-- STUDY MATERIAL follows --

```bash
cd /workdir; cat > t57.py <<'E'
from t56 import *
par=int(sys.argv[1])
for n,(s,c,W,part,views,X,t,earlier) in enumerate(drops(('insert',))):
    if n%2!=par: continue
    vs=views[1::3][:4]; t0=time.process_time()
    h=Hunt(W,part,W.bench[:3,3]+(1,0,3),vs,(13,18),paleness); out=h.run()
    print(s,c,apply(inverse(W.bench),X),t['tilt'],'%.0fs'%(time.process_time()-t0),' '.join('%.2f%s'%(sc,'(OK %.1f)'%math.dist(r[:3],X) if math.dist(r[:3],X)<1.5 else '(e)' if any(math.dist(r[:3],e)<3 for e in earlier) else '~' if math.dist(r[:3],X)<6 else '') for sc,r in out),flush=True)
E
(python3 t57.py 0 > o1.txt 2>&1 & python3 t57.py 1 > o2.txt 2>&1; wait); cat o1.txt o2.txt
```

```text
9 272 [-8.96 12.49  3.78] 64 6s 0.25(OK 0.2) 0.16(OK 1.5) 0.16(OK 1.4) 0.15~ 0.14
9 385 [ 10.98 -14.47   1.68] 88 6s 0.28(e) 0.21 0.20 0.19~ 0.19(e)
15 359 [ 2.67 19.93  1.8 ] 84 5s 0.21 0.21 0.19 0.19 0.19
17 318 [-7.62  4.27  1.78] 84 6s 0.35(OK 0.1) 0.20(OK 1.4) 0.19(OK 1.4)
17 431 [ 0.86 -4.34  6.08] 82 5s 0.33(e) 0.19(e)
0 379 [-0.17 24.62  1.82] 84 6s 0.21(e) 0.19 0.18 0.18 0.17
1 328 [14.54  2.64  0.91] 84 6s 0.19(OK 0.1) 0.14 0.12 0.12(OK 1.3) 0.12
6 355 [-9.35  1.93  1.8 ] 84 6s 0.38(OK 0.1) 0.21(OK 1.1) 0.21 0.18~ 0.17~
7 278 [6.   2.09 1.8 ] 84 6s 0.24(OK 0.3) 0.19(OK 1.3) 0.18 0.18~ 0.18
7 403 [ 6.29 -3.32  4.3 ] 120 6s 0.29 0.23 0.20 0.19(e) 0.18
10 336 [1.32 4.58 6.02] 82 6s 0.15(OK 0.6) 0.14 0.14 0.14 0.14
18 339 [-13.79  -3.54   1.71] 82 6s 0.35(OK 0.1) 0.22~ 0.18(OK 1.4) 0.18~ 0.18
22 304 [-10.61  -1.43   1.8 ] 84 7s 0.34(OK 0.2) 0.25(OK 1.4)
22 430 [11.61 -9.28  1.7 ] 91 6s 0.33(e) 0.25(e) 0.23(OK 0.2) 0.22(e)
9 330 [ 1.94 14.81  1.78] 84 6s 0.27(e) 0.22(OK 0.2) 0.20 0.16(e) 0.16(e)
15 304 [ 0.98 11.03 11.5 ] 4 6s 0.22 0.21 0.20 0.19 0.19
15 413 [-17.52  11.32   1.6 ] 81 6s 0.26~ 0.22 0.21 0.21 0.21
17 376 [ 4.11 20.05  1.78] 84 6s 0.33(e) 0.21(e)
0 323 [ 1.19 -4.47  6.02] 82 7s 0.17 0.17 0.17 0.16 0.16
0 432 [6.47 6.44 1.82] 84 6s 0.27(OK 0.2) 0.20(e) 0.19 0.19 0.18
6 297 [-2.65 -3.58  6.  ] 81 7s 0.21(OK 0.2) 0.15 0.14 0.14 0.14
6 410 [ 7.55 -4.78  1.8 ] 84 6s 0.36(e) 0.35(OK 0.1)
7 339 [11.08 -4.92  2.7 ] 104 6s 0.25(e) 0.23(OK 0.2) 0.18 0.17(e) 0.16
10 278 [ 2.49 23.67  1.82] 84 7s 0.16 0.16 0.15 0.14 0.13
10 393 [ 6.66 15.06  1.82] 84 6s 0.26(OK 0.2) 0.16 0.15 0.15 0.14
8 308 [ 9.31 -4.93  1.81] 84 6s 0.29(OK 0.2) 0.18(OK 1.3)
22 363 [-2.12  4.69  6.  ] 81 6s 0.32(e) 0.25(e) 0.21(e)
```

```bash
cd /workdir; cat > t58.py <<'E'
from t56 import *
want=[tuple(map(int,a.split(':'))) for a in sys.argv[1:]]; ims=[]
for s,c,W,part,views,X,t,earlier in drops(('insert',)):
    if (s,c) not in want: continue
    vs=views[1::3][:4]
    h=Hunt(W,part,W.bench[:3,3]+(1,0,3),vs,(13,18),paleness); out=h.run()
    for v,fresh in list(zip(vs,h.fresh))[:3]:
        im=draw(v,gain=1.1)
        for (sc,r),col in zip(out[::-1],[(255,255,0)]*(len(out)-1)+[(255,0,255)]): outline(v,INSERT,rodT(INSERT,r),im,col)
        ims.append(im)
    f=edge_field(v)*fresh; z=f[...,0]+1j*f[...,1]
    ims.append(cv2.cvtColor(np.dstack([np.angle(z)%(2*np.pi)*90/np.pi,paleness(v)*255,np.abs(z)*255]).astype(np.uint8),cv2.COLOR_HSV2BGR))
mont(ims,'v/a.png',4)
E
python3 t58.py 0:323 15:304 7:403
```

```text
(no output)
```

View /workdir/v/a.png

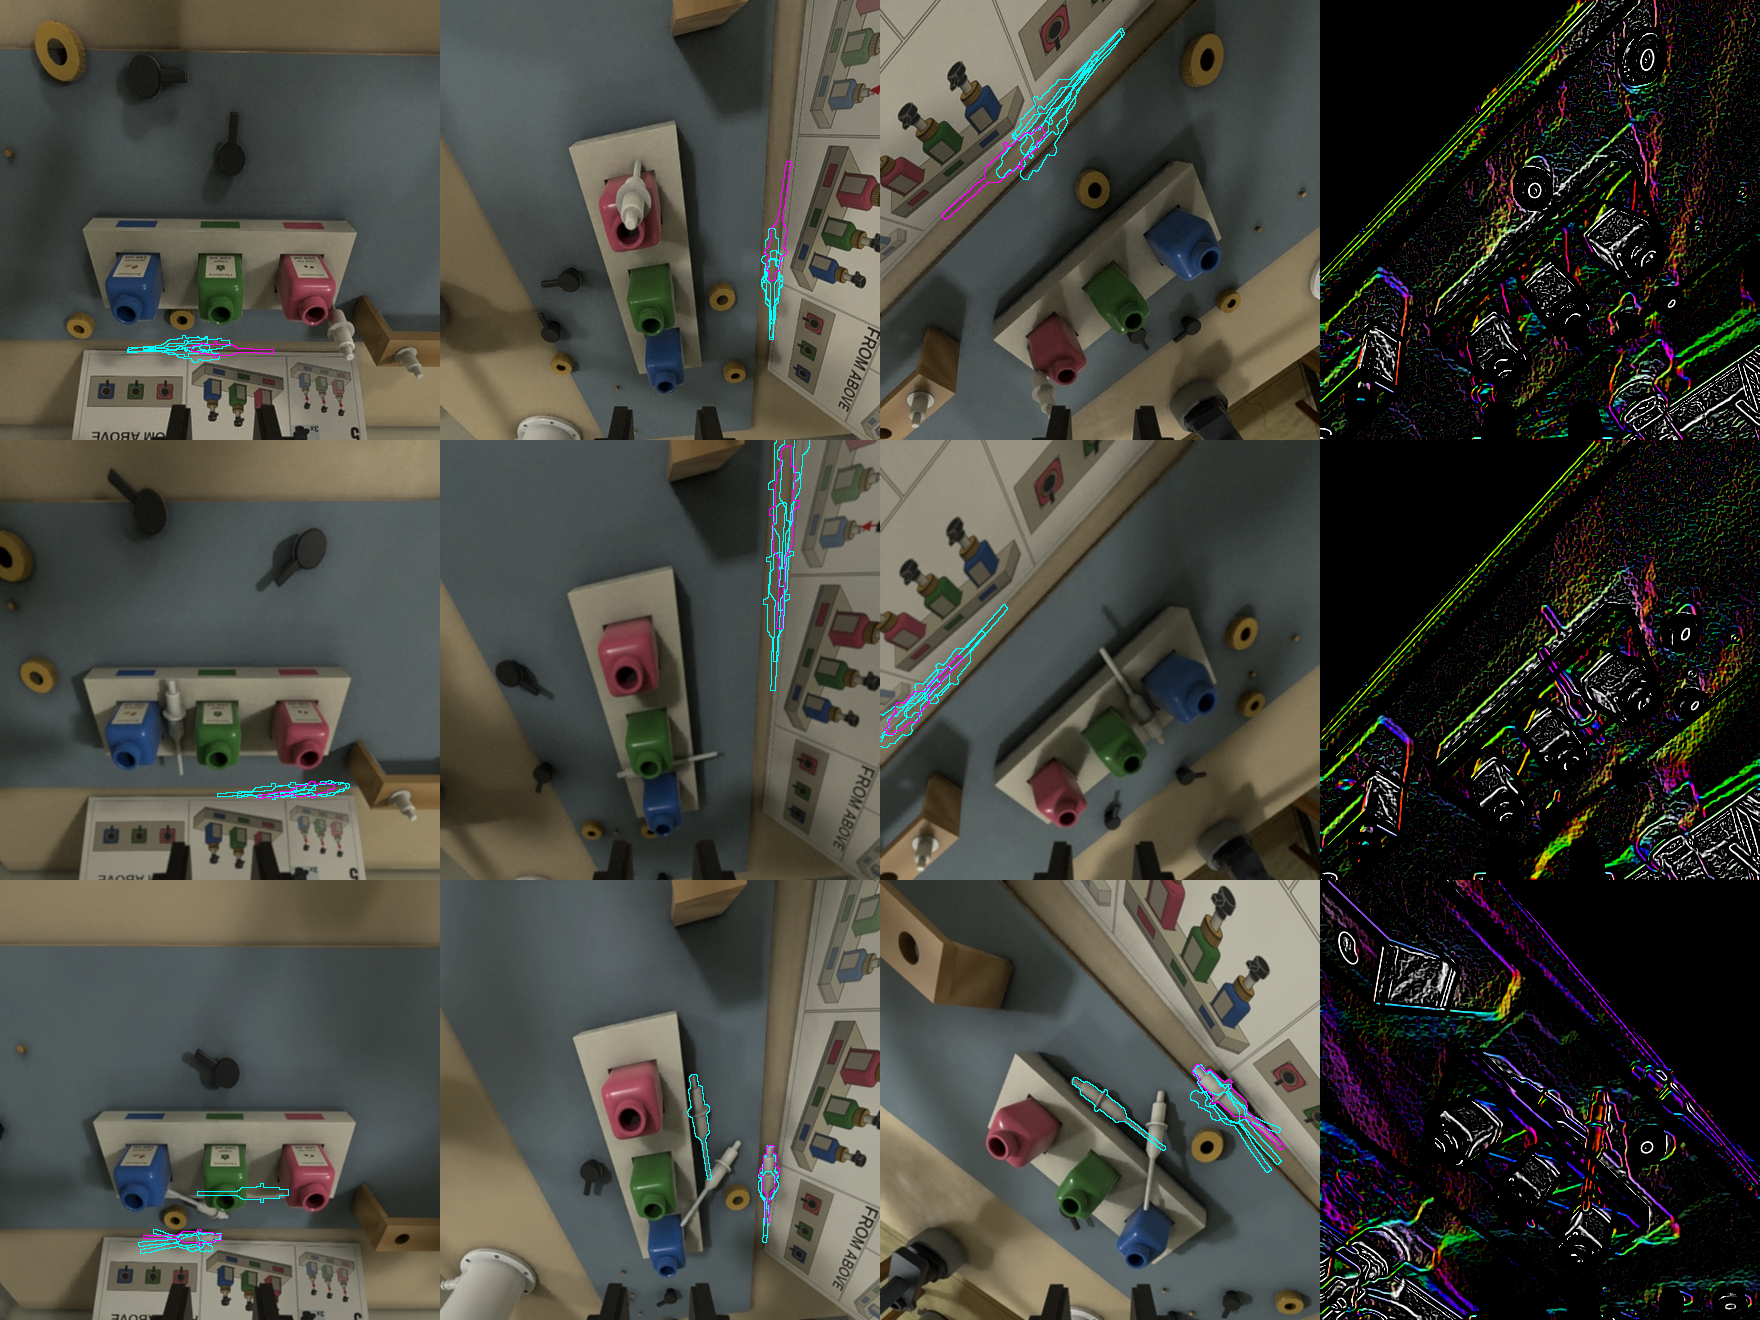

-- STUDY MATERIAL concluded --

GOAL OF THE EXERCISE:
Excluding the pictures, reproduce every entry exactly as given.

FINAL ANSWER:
```bash
cd /workdir; cat > t57.py <<'E'
from t56 import *
par=int(sys.argv[1])
for n,(s,c,W,part,views,X,t,earlier) in enumerate(drops(('insert',))):
    if n%2!=par: continue
    vs=views[1::3][:4]; t0=time.process_time()
    h=Hunt(W,part,W.bench[:3,3]+(1,0,3),vs,(13,18),paleness); out=h.run()
    print(s,c,apply(inverse(W.bench),X),t['tilt'],'%.0fs'%(time.process_time()-t0),' '.join('%.2f%s'%(sc,'(OK %.1f)'%math.dist(r[:3],X) if math.dist(r[:3],X)<1.5 else '(e)' if any(math.dist(r[:3],e)<3 for e in earlier) else '~' if math.dist(r[:3],X)<6 else '') for sc,r in out),flush=True)
E
(python3 t57.py 0 > o1.txt 2>&1 & python3 t57.py 1 > o2.txt 2>&1; wait); cat o1.txt o2.txt
```

```text
9 272 [-8.96 12.49  3.78] 64 6s 0.25(OK 0.2) 0.16(OK 1.5) 0.16(OK 1.4) 0.15~ 0.14
9 385 [ 10.98 -14.47   1.68] 88 6s 0.28(e) 0.21 0.20 0.19~ 0.19(e)
15 359 [ 2.67 19.93  1.8 ] 84 5s 0.21 0.21 0.19 0.19 0.19
17 318 [-7.62  4.27  1.78] 84 6s 0.35(OK 0.1) 0.20(OK 1.4) 0.19(OK 1.4)
17 431 [ 0.86 -4.34  6.08] 82 5s 0.33(e) 0.19(e)
0 379 [-0.17 24.62  1.82] 84 6s 0.21(e) 0.19 0.18 0.18 0.17
1 328 [14.54  2.64  0.91] 84 6s 0.19(OK 0.1) 0.14 0.12 0.12(OK 1.3) 0.12
6 355 [-9.35  1.93  1.8 ] 84 6s 0.38(OK 0.1) 0.21(OK 1.1) 0.21 0.18~ 0.17~
7 278 [6.   2.09 1.8 ] 84 6s 0.24(OK 0.3) 0.19(OK 1.3) 0.18 0.18~ 0.18
7 403 [ 6.29 -3.32  4.3 ] 120 6s 0.29 0.23 0.20 0.19(e) 0.18
10 336 [1.32 4.58 6.02] 82 6s 0.15(OK 0.6) 0.14 0.14 0.14 0.14
18 339 [-13.79  -3.54   1.71] 82 6s 0.35(OK 0.1) 0.22~ 0.18(OK 1.4) 0.18~ 0.18
22 304 [-10.61  -1.43   1.8 ] 84 7s 0.34(OK 0.2) 0.25(OK 1.4)
22 430 [11.61 -9.28  1.7 ] 91 6s 0.33(e) 0.25(e) 0.23(OK 0.2) 0.22(e)
9 330 [ 1.94 14.81  1.78] 84 6s 0.27(e) 0.22(OK 0.2) 0.20 0.16(e) 0.16(e)
15 304 [ 0.98 11.03 11.5 ] 4 6s 0.22 0.21 0.20 0.19 0.19
15 413 [-17.52  11.32   1.6 ] 81 6s 0.26~ 0.22 0.21 0.21 0.21
17 376 [ 4.11 20.05  1.78] 84 6s 0.33(e) 0.21(e)
0 323 [ 1.19 -4.47  6.02] 82 7s 0.17 0.17 0.17 0.16 0.16
0 432 [6.47 6.44 1.82] 84 6s 0.27(OK 0.2) 0.20(e) 0.19 0.19 0.18
6 297 [-2.65 -3.58  6.  ] 81 7s 0.21(OK 0.2) 0.15 0.14 0.14 0.14
6 410 [ 7.55 -4.78  1.8 ] 84 6s 0.36(e) 0.35(OK 0.1)
7 339 [11.08 -4.92  2.7 ] 104 6s 0.25(e) 0.23(OK 0.2) 0.18 0.17(e) 0.16
10 278 [ 2.49 23.67  1.82] 84 7s 0.16 0.16 0.15 0.14 0.13
10 393 [ 6.66 15.06  1.82] 84 6s 0.26(OK 0.2) 0.16 0.15 0.15 0.14
8 308 [ 9.31 -4.93  1.81] 84 6s 0.29(OK 0.2) 0.18(OK 1.3)
22 363 [-2.12  4.69  6.  ] 81 6s 0.32(e) 0.25(e) 0.21(e)
```

```bash
cd /workdir; cat > t58.py <<'E'
from t56 import *
want=[tuple(map(int,a.split(':'))) for a in sys.argv[1:]]; ims=[]
for s,c,W,part,views,X,t,earlier in drops(('insert',)):
    if (s,c) not in want: continue
    vs=views[1::3][:4]
    h=Hunt(W,part,W.bench[:3,3]+(1,0,3),vs,(13,18),paleness); out=h.run()
    for v,fresh in list(zip(vs,h.fresh))[:3]:
        im=draw(v,gain=1.1)
        for (sc,r),col in zip(out[::-1],[(255,255,0)]*(len(out)-1)+[(255,0,255)]): outline(v,INSERT,rodT(INSERT,r),im,col)
        ims.append(im)
    f=edge_field(v)*fresh; z=f[...,0]+1j*f[...,1]
    ims.append(cv2.cvtColor(np.dstack([np.angle(z)%(2*np.pi)*90/np.pi,paleness(v)*255,np.abs(z)*255]).astype(np.uint8),cv2.COLOR_HSV2BGR))
mont(ims,'v/a.png',4)
E
python3 t58.py 0:323 15:304 7:403
```

```text
(no output)
```

View /workdir/v/a.png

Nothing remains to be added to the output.